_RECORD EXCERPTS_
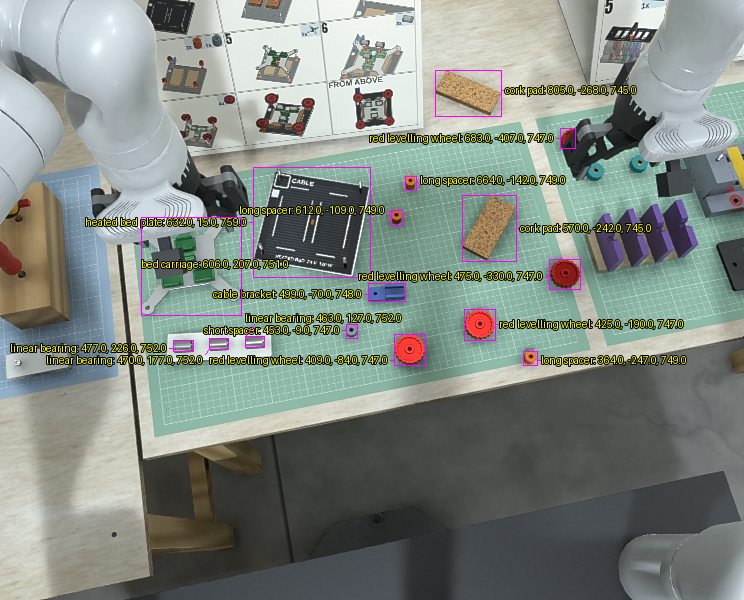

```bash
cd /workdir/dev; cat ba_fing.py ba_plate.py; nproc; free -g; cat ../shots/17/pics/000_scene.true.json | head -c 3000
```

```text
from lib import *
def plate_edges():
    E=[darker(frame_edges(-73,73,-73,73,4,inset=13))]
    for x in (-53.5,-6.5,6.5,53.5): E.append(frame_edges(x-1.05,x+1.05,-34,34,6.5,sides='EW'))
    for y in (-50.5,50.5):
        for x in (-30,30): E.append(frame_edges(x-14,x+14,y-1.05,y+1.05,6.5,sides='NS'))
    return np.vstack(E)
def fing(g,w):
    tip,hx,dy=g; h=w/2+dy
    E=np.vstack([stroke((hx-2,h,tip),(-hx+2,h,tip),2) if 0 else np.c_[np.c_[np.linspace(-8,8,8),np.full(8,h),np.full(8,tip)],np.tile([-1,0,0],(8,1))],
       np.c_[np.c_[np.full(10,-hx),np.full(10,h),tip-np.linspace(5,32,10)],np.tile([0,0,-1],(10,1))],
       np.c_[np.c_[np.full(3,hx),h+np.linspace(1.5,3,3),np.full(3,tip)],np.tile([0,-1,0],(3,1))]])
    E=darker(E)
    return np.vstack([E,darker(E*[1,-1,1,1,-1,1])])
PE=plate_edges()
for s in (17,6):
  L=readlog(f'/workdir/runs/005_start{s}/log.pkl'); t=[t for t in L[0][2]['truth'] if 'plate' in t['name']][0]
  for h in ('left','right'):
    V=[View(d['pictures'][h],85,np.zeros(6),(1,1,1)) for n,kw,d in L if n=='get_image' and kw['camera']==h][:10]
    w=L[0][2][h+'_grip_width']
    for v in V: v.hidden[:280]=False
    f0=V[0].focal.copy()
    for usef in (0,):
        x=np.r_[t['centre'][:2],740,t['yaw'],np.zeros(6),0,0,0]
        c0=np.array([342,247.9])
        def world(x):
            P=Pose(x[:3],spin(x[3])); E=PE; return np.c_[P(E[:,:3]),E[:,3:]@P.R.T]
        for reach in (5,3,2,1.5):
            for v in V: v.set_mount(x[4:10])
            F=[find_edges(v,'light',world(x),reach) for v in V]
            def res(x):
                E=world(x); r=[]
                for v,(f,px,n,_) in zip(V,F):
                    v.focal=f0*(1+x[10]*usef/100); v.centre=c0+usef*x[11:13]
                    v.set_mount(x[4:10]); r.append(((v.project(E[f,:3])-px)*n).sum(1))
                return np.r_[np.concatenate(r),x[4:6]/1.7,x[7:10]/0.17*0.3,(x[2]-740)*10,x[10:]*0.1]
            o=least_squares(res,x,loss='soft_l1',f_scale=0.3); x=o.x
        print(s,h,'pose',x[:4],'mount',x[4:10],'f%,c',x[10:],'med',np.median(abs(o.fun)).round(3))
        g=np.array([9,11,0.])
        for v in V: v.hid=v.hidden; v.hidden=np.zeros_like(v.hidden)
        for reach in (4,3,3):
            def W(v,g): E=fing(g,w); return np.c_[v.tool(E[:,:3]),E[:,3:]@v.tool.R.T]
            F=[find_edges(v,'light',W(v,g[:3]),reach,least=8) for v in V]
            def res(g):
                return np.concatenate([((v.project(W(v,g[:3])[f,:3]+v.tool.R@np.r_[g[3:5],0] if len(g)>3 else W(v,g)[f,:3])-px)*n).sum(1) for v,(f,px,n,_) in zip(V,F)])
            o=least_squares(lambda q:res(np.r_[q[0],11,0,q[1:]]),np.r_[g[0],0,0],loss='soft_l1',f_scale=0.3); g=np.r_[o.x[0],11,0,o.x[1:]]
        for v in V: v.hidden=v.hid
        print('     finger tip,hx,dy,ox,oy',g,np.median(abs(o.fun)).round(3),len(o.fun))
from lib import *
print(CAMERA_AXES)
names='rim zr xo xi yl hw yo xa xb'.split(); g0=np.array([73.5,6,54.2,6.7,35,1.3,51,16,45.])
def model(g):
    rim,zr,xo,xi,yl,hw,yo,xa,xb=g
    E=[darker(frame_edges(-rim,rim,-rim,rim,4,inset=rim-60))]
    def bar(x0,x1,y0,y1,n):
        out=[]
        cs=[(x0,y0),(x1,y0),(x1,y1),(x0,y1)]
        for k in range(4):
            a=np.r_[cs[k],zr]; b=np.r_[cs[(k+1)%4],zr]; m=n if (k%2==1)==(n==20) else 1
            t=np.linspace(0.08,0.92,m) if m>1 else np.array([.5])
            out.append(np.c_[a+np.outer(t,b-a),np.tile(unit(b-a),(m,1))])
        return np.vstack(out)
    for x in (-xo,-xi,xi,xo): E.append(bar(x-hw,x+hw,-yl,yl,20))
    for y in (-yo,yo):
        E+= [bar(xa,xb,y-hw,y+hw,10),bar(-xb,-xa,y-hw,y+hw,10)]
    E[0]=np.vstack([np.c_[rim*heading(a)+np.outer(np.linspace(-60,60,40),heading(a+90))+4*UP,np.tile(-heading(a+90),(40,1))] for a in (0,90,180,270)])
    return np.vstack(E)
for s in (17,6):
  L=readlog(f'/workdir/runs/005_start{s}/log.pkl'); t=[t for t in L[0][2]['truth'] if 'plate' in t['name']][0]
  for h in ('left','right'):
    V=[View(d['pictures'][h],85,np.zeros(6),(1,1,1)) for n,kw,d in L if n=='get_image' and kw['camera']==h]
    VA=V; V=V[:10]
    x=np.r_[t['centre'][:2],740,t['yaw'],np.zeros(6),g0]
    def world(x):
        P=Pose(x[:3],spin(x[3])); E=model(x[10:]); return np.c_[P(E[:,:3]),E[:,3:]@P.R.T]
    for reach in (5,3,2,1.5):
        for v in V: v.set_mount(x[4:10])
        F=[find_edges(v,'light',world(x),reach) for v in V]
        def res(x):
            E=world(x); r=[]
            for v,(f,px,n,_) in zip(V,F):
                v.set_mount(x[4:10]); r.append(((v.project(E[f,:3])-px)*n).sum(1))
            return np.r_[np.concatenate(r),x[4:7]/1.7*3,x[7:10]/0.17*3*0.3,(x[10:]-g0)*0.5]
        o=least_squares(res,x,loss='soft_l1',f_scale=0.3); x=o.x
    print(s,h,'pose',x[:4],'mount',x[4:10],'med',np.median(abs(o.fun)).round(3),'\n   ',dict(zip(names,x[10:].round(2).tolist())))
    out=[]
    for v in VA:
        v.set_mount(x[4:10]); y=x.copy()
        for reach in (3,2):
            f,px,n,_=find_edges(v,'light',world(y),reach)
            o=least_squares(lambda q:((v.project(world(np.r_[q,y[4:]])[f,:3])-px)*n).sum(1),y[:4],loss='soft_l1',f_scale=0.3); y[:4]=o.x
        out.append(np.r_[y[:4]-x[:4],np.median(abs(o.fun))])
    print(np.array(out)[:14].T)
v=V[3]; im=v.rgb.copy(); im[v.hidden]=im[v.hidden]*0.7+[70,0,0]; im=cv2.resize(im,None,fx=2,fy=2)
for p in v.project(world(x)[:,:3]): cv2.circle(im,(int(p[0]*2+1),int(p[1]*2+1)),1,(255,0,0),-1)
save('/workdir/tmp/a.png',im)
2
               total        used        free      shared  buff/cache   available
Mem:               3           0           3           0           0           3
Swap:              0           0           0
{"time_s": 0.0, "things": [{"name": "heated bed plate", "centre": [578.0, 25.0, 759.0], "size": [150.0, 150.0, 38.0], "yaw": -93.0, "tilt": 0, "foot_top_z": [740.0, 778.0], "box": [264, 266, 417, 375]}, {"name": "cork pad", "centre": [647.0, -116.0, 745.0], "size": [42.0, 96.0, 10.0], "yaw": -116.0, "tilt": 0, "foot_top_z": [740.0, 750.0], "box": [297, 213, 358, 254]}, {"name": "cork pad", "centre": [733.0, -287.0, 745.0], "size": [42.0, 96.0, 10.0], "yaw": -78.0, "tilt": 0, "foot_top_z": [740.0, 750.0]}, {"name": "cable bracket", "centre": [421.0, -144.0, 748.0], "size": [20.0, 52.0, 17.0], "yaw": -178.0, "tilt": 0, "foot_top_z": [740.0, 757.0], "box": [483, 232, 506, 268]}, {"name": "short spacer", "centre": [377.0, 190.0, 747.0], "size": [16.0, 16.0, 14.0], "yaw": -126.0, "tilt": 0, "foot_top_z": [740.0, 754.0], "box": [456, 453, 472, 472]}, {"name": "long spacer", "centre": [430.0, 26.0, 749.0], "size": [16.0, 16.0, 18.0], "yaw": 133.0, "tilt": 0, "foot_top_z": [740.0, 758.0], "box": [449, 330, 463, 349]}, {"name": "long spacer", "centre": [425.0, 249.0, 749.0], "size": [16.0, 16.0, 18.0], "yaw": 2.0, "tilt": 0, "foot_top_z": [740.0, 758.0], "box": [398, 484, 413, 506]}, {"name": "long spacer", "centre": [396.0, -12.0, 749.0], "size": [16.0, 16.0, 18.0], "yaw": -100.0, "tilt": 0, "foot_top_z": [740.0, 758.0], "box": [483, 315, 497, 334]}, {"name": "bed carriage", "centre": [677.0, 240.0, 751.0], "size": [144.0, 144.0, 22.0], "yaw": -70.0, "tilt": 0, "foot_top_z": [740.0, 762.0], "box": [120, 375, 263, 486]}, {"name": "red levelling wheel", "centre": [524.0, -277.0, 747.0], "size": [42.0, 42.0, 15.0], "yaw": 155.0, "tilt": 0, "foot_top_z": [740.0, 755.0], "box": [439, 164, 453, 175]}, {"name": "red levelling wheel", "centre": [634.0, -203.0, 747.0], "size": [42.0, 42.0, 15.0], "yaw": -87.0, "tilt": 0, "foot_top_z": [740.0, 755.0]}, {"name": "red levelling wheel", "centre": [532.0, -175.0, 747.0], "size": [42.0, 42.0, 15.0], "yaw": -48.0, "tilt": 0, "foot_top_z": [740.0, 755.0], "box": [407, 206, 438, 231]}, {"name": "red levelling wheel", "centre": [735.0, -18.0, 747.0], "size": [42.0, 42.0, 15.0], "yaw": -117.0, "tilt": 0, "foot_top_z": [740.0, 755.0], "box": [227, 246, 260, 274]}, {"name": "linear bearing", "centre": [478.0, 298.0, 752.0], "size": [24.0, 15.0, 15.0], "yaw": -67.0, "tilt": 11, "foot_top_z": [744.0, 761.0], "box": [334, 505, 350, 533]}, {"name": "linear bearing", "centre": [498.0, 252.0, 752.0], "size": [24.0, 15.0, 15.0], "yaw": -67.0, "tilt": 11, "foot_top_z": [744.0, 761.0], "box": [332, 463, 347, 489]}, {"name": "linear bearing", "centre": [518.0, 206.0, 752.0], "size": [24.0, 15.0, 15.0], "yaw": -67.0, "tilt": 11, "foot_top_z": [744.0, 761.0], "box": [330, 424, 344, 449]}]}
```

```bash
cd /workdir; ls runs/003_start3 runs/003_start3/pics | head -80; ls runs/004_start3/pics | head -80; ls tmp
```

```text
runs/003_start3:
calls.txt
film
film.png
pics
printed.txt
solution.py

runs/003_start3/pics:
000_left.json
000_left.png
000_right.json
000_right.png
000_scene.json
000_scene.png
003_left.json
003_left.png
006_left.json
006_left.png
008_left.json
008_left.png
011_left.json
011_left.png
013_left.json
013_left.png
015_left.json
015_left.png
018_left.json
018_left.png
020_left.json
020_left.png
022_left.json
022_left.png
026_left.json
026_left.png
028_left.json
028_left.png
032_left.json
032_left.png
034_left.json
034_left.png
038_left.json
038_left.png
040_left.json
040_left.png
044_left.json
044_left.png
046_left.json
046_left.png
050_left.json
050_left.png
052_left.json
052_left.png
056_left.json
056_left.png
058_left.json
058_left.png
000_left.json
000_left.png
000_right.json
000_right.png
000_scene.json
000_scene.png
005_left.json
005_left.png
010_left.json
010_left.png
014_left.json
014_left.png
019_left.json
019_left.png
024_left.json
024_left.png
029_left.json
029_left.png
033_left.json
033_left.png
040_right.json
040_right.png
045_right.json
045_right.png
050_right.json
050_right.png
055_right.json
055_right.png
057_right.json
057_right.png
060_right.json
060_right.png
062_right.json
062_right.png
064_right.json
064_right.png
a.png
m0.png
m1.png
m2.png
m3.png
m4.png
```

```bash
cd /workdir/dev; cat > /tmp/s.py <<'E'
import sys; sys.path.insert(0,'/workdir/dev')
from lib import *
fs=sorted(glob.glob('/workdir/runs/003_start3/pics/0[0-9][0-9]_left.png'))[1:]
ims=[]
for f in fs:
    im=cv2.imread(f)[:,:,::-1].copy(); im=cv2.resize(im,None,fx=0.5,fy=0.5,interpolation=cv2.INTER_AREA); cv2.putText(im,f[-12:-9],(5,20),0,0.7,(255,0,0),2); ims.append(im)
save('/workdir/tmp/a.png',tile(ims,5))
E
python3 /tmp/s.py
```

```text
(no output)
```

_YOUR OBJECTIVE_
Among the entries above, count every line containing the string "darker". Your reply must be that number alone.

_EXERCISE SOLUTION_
4